Kehilangan sosok Jakob, Yogi menganggap pamannya seperti payung besar. Masalah yang dimiliki saudara atau kerabatnya, biasa didiskusikan kepada Jakob.
"Sangat baik mengayomi dan memayungi kami. Kepergiannya semoga menjadi inspirasi atas dedikasinya untuk orang banyak," kenang Yogi.
Yogi mengaku sudah 15 tahun tak pernah bertemu lagi dengan pamannya. Tahun 2005/2006 adalah waktu terakhir ia bertemu dengan Jakob.
Kakak Yogi, Eni Kusnawati (65) mengaku tak banyak berkomunikasi dengan pamannya. Kendati demikian anak pertama dari Prayogo ini tak menampik jika pamannya adalah tulang punggung keluarga yang gigih.
"Ya saya tak banyak komunikasi dengan beliau. Tapi sosoknya ini menjadi inspirasi oleh keluarga.

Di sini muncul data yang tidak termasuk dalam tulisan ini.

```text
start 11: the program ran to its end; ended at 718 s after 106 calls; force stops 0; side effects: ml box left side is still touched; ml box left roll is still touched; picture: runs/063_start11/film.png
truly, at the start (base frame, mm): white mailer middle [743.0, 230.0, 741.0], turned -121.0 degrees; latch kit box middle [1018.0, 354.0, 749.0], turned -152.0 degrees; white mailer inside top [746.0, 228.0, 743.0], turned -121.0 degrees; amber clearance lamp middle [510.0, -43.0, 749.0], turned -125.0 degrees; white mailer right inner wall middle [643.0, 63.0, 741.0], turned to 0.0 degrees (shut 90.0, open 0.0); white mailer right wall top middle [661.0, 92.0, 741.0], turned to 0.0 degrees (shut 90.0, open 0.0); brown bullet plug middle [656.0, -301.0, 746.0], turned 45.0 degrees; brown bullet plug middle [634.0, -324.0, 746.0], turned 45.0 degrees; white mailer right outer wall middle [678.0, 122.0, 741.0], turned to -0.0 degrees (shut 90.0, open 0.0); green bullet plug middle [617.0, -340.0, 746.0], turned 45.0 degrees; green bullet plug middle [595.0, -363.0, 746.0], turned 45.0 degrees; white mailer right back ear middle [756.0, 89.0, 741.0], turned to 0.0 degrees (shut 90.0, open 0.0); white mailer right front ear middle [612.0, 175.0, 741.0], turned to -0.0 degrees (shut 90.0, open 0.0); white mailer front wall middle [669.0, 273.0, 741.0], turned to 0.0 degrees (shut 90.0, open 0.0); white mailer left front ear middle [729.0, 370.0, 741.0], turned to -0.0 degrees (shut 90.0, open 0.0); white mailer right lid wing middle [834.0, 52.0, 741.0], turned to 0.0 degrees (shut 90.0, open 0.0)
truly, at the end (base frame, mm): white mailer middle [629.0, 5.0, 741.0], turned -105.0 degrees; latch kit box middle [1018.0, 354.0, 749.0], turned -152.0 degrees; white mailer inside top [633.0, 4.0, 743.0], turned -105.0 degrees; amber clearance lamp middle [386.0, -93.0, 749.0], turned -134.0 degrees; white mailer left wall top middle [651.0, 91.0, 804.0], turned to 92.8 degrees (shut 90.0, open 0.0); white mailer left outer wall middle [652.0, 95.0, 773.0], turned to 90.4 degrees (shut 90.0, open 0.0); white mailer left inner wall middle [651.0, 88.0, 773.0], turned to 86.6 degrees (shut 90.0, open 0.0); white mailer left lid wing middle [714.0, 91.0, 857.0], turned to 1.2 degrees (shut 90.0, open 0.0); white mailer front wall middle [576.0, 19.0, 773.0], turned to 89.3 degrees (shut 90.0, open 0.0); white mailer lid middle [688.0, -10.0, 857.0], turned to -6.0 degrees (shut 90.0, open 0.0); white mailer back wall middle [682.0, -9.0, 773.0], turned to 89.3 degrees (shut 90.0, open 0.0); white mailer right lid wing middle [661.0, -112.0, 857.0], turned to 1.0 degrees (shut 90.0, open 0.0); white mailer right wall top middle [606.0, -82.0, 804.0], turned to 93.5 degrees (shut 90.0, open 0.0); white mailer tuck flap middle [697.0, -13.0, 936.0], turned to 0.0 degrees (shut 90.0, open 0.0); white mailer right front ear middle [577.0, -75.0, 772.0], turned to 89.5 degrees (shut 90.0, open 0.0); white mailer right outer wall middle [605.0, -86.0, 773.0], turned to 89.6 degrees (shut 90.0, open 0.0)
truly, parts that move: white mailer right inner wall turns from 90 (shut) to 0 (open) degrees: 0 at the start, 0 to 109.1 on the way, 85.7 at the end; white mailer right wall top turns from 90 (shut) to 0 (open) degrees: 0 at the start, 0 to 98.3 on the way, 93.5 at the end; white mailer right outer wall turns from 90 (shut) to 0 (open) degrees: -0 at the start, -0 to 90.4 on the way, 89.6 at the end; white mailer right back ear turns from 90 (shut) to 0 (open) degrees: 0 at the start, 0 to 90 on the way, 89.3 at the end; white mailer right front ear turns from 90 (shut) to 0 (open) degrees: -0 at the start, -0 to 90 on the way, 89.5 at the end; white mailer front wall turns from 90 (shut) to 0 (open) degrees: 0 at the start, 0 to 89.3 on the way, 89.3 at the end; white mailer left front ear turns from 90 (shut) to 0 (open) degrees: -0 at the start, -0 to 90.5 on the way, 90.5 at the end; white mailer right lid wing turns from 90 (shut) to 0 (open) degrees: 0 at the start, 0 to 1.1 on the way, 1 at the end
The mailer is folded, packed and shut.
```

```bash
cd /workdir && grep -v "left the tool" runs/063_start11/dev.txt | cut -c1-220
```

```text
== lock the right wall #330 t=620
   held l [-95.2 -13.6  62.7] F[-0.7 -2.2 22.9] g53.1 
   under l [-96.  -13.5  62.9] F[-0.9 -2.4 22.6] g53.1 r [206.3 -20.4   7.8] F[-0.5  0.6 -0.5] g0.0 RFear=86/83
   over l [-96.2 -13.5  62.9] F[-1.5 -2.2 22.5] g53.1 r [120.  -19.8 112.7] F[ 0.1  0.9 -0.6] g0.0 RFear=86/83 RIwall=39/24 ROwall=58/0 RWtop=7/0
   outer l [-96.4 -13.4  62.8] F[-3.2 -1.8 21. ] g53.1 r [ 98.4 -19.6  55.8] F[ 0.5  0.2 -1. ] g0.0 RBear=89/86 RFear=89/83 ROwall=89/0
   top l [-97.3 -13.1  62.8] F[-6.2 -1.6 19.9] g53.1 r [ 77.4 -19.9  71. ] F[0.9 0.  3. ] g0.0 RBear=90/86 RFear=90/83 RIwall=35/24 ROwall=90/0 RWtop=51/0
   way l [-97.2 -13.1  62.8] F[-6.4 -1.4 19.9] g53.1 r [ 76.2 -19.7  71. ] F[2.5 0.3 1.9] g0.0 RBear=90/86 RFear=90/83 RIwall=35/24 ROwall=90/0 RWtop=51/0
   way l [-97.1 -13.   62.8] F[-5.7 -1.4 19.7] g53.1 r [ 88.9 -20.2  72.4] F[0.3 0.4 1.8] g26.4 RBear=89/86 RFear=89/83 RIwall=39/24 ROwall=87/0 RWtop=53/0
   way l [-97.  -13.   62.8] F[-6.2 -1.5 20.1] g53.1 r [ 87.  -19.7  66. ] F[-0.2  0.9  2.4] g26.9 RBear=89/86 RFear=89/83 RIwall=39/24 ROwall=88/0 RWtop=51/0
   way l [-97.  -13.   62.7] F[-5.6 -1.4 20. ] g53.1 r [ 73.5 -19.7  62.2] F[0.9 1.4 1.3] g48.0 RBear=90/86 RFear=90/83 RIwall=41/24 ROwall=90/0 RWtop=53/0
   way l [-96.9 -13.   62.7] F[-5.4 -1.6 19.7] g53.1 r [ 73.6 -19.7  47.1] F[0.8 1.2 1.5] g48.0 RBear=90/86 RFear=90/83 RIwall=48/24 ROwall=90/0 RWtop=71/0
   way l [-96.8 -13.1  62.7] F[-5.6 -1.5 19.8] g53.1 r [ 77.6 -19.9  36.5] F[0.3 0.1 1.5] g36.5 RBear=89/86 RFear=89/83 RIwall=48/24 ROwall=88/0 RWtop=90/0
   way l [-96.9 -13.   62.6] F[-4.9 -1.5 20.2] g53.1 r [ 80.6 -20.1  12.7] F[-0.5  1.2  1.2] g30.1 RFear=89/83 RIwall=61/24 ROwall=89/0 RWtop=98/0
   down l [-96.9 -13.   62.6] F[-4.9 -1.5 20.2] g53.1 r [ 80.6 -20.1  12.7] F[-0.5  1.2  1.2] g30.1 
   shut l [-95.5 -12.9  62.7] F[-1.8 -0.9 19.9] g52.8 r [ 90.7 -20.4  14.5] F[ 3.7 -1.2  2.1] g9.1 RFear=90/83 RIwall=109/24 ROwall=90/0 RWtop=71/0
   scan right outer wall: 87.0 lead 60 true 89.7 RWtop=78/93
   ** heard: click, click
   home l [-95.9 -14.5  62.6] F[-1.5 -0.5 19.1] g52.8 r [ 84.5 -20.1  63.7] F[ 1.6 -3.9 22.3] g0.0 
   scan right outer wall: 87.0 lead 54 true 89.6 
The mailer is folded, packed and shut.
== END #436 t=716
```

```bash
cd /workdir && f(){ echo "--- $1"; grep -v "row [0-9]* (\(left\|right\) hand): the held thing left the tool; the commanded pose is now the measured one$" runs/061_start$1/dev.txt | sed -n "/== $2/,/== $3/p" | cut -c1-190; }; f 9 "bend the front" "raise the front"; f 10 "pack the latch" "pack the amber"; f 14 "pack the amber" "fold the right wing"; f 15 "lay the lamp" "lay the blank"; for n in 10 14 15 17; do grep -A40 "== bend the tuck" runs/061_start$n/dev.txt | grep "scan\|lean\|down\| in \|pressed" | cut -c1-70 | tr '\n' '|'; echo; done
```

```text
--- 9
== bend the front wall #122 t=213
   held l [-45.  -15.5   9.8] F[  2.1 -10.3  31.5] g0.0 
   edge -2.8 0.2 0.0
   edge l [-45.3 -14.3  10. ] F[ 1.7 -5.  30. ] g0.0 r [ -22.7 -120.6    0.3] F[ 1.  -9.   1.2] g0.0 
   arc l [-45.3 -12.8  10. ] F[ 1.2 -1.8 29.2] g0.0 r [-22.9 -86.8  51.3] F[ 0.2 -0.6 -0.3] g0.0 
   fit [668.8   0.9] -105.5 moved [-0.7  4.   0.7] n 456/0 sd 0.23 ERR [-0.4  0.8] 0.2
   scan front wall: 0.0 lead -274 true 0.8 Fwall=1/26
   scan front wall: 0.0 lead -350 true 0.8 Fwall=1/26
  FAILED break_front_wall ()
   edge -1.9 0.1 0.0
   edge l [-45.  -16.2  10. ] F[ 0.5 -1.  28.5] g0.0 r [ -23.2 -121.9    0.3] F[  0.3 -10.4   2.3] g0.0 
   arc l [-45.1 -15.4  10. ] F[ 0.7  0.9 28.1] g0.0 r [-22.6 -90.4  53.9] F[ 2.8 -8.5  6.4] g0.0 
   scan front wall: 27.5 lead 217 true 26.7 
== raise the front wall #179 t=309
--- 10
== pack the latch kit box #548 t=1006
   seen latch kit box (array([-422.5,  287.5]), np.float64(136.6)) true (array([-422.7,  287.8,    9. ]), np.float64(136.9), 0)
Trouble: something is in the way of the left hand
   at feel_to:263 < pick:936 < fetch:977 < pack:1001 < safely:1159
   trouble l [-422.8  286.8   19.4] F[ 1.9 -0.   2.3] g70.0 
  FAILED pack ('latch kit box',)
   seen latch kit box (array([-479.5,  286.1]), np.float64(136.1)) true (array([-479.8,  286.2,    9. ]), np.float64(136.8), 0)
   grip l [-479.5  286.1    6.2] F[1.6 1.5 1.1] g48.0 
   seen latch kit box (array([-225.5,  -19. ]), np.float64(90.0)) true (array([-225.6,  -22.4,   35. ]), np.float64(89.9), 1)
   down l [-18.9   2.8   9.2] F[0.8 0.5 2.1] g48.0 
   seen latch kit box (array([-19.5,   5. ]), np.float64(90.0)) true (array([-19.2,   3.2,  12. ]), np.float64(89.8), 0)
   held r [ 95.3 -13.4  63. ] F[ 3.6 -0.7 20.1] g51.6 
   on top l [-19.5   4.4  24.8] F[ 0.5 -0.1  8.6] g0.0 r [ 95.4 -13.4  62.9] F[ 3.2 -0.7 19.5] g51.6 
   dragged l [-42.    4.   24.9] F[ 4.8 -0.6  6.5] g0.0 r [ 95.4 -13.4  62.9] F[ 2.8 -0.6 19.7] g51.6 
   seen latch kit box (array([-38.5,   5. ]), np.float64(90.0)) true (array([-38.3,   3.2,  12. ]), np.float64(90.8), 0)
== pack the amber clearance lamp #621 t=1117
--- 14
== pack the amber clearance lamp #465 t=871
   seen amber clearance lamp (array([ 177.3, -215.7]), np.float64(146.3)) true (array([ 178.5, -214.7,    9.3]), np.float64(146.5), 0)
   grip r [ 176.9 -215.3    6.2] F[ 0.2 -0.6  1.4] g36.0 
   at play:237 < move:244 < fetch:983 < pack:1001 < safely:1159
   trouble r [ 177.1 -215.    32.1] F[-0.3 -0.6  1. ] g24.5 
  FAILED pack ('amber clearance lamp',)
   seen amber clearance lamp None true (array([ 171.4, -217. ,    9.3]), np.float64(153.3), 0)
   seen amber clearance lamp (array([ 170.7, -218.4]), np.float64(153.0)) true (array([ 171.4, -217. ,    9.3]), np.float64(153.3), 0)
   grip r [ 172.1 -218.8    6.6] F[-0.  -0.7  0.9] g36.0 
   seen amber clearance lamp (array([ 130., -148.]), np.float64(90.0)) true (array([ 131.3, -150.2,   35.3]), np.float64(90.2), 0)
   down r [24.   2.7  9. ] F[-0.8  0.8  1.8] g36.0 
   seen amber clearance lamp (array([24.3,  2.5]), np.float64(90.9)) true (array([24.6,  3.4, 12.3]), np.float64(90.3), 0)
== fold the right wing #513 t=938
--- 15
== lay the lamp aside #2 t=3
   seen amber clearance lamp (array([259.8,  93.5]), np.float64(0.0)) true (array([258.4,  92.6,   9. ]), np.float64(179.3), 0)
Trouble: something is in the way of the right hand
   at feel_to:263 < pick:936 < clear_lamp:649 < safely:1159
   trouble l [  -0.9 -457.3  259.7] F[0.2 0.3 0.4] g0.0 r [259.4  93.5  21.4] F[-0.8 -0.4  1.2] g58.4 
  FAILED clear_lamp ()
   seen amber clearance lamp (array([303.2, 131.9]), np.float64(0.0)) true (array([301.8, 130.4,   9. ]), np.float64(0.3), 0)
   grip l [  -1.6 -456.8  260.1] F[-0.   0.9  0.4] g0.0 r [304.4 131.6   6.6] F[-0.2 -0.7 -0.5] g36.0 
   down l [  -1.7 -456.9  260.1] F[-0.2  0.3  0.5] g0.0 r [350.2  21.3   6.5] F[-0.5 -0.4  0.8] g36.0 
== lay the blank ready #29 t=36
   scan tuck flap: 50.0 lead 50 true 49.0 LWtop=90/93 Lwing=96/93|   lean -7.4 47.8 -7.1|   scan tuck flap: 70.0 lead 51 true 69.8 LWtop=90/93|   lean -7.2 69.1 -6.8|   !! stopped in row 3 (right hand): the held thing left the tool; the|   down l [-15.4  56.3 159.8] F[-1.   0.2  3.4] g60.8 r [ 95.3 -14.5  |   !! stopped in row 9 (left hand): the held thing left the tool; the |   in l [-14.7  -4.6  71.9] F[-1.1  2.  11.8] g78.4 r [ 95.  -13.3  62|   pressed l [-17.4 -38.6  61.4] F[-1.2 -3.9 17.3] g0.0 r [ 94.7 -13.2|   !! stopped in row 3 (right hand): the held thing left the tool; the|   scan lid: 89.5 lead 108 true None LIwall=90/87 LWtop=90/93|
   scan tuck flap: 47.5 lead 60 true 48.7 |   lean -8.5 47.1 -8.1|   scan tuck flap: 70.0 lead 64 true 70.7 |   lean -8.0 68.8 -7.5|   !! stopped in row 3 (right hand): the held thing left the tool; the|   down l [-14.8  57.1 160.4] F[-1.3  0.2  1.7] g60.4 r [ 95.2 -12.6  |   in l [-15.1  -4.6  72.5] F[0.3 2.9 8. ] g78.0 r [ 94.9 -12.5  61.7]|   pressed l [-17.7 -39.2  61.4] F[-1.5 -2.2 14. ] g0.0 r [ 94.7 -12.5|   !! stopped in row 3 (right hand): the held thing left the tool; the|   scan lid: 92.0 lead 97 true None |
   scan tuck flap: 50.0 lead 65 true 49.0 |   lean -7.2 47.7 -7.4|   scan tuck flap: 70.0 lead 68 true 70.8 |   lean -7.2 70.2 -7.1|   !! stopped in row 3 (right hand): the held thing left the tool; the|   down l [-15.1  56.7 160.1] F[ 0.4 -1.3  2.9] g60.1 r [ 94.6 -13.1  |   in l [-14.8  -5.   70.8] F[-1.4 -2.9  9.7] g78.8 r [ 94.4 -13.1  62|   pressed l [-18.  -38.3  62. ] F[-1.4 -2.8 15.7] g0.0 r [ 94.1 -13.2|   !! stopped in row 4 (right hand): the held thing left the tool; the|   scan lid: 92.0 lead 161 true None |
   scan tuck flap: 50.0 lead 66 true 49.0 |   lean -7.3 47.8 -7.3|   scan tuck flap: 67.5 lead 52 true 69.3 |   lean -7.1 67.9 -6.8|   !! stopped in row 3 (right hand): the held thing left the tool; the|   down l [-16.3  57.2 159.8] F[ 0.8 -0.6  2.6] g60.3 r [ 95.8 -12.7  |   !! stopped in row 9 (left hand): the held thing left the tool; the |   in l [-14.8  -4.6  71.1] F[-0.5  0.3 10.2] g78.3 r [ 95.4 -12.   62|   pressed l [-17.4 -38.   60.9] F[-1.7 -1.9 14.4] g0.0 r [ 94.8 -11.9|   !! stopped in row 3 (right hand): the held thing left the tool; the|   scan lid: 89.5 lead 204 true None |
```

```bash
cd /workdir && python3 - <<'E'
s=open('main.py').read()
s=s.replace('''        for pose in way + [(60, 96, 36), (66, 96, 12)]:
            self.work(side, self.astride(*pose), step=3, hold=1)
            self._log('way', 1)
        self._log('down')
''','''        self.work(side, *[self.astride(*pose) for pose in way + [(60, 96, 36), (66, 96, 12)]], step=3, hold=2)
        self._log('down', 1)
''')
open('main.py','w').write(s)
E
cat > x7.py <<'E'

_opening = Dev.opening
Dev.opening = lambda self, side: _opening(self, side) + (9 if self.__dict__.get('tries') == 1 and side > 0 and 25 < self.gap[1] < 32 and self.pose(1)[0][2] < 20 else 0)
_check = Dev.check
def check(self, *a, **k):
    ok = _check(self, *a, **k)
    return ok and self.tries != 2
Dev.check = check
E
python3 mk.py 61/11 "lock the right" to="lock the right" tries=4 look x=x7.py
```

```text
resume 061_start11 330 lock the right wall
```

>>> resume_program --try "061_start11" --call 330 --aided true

Karena memang dia yang sangat baik dan mengayomi saudara-saudaranya," ujar Eni.
Baik Eni dan Yogi masih menyiapkan diri untuk pemakaman sang paman. Pemakaman sendiri rencananya dilakukan pukul 10.00 wib di Jakarta.
"Kami masih pikir-pikir untuk ke Jakarta karena situasi pandemi covid-19. Namun kami berupaya untuk mendoakan beliau agar tenang di sisi Tuhan dan dari apa yang dia hasilkan selama ini bermanfaat untuk orang banyak," timpal Yogi.